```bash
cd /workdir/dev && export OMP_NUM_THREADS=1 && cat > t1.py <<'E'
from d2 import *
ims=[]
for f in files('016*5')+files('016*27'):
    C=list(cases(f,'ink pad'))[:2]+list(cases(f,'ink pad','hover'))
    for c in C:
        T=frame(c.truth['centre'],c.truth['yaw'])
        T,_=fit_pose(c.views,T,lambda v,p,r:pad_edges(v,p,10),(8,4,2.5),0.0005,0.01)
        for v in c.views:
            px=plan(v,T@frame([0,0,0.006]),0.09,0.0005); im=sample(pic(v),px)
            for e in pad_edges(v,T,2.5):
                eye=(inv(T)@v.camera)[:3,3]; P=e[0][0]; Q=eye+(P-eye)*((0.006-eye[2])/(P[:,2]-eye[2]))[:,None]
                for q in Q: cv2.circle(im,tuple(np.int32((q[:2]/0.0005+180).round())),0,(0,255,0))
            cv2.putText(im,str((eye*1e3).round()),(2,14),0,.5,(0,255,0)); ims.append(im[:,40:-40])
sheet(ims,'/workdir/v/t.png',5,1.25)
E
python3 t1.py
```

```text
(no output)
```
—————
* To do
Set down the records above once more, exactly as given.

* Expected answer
```bash
cd /workdir/dev && export OMP_NUM_THREADS=1 && cat > t1.py <<'E'
from d2 import *
ims=[]
for f in files('016*5')+files('016*27'):
    C=list(cases(f,'ink pad'))[:2]+list(cases(f,'ink pad','hover'))
    for c in C:
        T=frame(c.truth['centre'],c.truth['yaw'])
        T,_=fit_pose(c.views,T,lambda v,p,r:pad_edges(v,p,10),(8,4,2.5),0.0005,0.01)
        for v in c.views:
            px=plan(v,T@frame([0,0,0.006]),0.09,0.0005); im=sample(pic(v),px)
            for e in pad_edges(v,T,2.5):
                eye=(inv(T)@v.camera)[:3,3]; P=e[0][0]; Q=eye+(P-eye)*((0.006-eye[2])/(P[:,2]-eye[2]))[:,None]
                for q in Q: cv2.circle(im,tuple(np.int32((q[:2]/0.0005+180).round())),0,(0,255,0))
            cv2.putText(im,str((eye*1e3).round()),(2,14),0,.5,(0,255,0)); ims.append(im[:,40:-40])
sheet(ims,'/workdir/v/t.png',5,1.25)
E
python3 t1.py
```

```text
(no output)
```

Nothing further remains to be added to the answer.